Europe’s digital banks off to slow start in the US market
via Sifted
Europe’s largest digital banking apps are seeing slow user uptake in the US amid strong local competition, new research by Apptopia shows.
Although it’s still early days, the data shows the Europeans are lagging far behind local players like Chime, which now holds 60% of the US challenger bank market — a small but growing sector targeting America’s “underbanked”.
The European cohort is led by German digital bank N26 with 3.55% of the US digital-bank market — buoyed by an intense marketing campaign and an early launch in July 2019.
Meanwhile, London-based neobank Revolut has secured 0.97% of the US digital market, having officially launched in March, and Monzo has 0.23%, made up of 20,000 waiting list downloads and its beta launch.
Apptopia told Sifted that these numbers were “less than exceptional” and that Revolut’s post-launch downloads were “significantly below that of [US players] Chime, Current and Varo”.
Europe’s digital banks have seen their valuations surge as they look to expand internationally. Succeeding in the US would be a major prize.

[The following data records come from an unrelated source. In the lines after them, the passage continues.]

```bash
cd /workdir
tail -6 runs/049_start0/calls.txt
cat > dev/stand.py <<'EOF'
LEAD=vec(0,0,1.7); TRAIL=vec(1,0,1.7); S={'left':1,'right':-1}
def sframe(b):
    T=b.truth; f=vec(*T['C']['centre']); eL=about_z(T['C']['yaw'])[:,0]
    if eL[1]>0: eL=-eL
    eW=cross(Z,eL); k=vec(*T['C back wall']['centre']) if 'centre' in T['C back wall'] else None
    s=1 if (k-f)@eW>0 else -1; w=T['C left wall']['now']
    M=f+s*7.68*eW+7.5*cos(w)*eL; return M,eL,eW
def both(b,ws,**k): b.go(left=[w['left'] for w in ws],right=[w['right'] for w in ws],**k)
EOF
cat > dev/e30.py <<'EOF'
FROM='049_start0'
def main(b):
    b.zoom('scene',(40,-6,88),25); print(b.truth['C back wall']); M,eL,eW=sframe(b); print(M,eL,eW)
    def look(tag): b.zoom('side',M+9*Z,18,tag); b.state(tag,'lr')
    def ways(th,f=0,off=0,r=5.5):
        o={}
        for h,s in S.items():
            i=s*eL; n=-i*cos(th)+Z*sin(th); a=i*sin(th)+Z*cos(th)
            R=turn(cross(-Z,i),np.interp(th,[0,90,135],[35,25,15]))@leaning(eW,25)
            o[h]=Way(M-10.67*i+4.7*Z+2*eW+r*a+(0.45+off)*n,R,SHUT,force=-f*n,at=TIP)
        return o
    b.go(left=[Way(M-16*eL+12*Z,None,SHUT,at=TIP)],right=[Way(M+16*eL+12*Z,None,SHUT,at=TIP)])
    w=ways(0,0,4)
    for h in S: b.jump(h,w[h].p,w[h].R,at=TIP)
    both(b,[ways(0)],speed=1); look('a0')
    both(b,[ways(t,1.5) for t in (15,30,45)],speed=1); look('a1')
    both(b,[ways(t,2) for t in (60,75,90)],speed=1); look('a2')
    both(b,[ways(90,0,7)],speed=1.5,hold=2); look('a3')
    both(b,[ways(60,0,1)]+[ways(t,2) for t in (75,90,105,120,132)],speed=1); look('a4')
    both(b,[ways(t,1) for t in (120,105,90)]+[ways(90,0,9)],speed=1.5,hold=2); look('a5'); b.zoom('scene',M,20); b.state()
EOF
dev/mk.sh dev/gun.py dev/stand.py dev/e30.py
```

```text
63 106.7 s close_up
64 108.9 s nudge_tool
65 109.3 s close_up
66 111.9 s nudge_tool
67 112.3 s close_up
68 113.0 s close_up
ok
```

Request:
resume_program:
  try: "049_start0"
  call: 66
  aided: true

London’s Revolut went live on March 24, while N26 launched late last year and Monzo opened its waiting list in July 2019.
But it’s not getting easier, with Chime seeing its numbers surge, having been approved to distribute federal stimulus packages. Meanwhile, another competitor Varo has been approved to become the first neobank to receive a US banking charter license. This will allow it to offer a full range of credit cards, loans and robo-investing.
European challengers are also up against increasingly tech-savvy traditional US banks. Mobile-analytics company Apptopia estimates that traditional banks like Bank of America, Chase and Wells Fargo saw 180% more new monthly mobile users than digital banks did on average, over the past six months.
Even UK banking giant Barclays has been forced to scrap plans for an own-brand US digital bank after years in the works, a spokesperson confirmed to Sifted. The official confirmation follows earlier reports that hopes for the project had “fade[d]”, having proven “extremely expensive”.
Not all bad?
There is some good news, however.
Firstly, the data shows N26 has overtaken US player Simple, which launched in May 2012 and was acquired by BBVA two years later.
Meanwhile, Monzo has now officially embarked on the difficult, slow job of applying for a US bank license.
Revolut also seems to have piggy-backed off N26’s campaign with a more impactful launch. Revolut saw 60% more downloads in the first 30 days after its March launch than N26 did in July last year, with Apptopia recording 26,000 downloads for the Revolut app in its first month post-launch.
Still, Covid-19 also seems to have complicated operations, given staff absences, cost-pressures and customer distractions.
In addition, the expansion into the US seems to have taken a toll on the European neo-banks’ leadership. N26’s US chief executive Nicolas Kopp stepped down earlier this year, while Revolut’s US lead Dan Westgarth also left his role last month, replaced by chief executive Ronald Oliveira.
The US is not a winner-takes-all market, but can Europe’s challengers take their share?